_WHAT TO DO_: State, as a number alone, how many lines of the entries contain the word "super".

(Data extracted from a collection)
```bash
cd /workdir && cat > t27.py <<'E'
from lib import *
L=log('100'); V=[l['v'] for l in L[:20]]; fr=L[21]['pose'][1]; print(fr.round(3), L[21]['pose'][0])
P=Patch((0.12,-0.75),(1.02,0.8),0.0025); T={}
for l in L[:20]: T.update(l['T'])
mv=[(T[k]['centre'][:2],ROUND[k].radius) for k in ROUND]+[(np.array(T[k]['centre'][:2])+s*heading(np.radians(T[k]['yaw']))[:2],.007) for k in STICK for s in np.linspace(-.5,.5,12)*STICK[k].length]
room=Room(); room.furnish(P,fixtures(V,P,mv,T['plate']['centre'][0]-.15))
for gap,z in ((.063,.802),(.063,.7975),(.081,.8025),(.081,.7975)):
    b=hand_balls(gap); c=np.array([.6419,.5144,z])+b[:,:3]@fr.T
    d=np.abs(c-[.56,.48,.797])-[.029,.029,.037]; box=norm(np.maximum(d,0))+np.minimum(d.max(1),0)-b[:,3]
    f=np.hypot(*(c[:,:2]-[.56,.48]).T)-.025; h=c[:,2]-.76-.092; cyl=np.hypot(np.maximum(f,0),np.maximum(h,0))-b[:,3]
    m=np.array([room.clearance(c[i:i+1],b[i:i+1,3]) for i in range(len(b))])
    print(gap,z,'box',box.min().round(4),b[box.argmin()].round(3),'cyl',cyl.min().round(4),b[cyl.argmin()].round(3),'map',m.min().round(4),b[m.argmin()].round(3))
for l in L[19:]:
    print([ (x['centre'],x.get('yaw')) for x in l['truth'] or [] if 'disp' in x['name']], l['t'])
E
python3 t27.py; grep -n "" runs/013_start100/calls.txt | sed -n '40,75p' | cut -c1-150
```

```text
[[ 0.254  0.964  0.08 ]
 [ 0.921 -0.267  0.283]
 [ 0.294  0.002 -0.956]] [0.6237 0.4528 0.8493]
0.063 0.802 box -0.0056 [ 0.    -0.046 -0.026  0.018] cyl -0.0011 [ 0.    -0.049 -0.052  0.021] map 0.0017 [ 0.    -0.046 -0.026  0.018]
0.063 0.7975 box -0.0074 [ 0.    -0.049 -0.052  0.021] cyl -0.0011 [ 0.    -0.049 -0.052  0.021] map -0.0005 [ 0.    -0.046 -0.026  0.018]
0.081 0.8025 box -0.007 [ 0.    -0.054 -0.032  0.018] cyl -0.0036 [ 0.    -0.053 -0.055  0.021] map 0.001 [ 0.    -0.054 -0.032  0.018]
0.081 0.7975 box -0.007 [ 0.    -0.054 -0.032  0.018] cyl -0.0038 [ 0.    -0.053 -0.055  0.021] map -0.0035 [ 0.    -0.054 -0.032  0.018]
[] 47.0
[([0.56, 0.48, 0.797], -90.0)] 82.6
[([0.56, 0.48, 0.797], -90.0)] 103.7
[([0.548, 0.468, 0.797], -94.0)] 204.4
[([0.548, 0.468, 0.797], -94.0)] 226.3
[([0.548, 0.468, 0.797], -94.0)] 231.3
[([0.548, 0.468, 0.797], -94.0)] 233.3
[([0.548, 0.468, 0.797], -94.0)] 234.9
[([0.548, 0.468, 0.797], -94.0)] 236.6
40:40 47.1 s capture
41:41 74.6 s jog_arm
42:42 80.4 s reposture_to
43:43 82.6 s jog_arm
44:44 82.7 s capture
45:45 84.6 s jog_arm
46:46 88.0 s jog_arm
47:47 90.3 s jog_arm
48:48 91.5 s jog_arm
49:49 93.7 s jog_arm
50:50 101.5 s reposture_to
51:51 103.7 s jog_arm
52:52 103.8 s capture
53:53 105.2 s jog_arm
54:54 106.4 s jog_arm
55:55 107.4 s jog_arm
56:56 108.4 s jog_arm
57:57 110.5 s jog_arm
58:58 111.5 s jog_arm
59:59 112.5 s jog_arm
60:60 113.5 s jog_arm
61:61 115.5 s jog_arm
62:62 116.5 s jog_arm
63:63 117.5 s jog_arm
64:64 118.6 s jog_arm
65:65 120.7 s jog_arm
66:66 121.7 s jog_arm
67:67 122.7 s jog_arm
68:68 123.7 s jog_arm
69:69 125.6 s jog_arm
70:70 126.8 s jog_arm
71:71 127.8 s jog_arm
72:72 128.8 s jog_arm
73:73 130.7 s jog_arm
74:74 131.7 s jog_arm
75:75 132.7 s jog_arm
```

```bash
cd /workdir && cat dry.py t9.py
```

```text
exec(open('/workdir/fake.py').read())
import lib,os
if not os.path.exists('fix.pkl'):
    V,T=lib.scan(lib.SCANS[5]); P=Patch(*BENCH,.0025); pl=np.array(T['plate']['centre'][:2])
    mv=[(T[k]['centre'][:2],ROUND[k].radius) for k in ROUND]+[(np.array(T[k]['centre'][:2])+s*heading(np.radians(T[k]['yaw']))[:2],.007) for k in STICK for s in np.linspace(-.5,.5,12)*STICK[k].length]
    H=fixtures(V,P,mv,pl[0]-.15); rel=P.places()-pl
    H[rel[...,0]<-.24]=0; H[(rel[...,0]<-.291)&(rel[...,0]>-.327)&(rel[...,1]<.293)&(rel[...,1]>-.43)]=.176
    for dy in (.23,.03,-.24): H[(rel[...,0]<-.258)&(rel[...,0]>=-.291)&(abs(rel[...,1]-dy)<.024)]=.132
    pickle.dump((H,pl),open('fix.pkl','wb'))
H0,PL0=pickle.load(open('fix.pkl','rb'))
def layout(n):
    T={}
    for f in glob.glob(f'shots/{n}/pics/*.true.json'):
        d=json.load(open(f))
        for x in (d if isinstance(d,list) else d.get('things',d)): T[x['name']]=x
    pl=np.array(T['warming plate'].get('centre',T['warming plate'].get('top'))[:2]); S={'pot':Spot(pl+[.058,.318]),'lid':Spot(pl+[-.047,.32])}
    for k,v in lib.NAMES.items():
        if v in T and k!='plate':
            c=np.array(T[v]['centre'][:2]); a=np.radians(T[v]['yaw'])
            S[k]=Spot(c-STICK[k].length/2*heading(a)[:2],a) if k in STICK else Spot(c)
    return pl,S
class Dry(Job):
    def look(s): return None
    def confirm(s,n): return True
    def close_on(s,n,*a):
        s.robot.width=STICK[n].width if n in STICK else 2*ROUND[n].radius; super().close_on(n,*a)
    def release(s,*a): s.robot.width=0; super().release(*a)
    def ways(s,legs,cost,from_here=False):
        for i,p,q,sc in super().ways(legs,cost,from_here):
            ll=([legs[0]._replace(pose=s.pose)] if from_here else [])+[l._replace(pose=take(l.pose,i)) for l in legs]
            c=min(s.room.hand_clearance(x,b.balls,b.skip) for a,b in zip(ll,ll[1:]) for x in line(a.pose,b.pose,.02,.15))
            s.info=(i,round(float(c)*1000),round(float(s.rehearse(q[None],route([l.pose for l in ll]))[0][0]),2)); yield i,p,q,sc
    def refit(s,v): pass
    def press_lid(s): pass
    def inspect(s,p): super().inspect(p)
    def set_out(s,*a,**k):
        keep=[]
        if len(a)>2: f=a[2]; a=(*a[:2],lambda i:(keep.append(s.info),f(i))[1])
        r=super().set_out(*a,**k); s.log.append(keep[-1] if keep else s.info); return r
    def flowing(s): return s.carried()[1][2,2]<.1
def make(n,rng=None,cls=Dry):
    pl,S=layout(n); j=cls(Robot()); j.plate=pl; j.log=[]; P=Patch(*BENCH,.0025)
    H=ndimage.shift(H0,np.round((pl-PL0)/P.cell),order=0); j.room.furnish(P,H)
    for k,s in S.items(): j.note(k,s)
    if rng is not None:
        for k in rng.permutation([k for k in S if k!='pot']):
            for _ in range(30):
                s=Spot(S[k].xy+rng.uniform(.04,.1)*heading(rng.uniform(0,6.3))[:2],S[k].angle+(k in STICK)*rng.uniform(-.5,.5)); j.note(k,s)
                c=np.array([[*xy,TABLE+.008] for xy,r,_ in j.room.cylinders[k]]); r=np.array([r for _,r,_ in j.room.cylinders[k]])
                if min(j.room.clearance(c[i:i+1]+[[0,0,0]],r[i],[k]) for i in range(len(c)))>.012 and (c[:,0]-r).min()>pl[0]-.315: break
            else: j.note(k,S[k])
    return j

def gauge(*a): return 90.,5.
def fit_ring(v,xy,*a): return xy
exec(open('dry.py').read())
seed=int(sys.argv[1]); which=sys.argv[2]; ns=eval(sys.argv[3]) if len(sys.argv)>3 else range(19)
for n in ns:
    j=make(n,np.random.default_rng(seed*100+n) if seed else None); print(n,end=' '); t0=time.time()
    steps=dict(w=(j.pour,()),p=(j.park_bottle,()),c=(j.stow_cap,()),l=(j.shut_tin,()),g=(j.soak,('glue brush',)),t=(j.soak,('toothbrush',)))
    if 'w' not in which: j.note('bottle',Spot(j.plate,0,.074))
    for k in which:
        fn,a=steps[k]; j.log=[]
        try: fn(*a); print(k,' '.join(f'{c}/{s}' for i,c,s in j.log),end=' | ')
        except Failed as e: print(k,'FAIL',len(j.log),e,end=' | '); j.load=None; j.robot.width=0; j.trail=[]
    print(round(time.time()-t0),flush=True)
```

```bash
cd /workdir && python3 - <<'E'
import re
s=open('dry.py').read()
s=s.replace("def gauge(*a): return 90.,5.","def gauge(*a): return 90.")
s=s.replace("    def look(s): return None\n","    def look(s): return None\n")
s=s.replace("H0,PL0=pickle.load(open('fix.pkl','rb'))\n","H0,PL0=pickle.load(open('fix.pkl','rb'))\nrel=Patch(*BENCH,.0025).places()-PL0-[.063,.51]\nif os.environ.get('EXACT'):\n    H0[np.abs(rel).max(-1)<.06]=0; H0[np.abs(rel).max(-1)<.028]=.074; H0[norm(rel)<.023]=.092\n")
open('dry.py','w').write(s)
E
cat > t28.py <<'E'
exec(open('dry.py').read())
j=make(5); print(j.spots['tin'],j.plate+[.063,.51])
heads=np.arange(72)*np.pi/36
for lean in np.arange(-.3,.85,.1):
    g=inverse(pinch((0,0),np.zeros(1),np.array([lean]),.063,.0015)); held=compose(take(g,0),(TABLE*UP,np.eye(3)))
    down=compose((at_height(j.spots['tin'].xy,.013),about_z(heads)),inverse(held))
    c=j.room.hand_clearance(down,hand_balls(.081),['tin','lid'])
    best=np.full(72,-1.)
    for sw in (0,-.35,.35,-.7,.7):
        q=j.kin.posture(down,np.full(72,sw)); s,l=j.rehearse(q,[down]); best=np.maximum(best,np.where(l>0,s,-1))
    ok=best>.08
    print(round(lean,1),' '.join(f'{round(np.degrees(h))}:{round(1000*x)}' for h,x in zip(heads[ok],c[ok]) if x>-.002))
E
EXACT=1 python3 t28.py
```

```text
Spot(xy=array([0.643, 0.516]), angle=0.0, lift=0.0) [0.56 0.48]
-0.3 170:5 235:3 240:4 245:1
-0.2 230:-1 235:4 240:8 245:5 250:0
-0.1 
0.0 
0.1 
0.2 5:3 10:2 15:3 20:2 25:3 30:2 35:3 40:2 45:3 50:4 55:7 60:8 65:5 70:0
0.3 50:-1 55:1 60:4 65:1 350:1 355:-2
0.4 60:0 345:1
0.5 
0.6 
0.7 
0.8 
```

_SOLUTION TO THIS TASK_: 5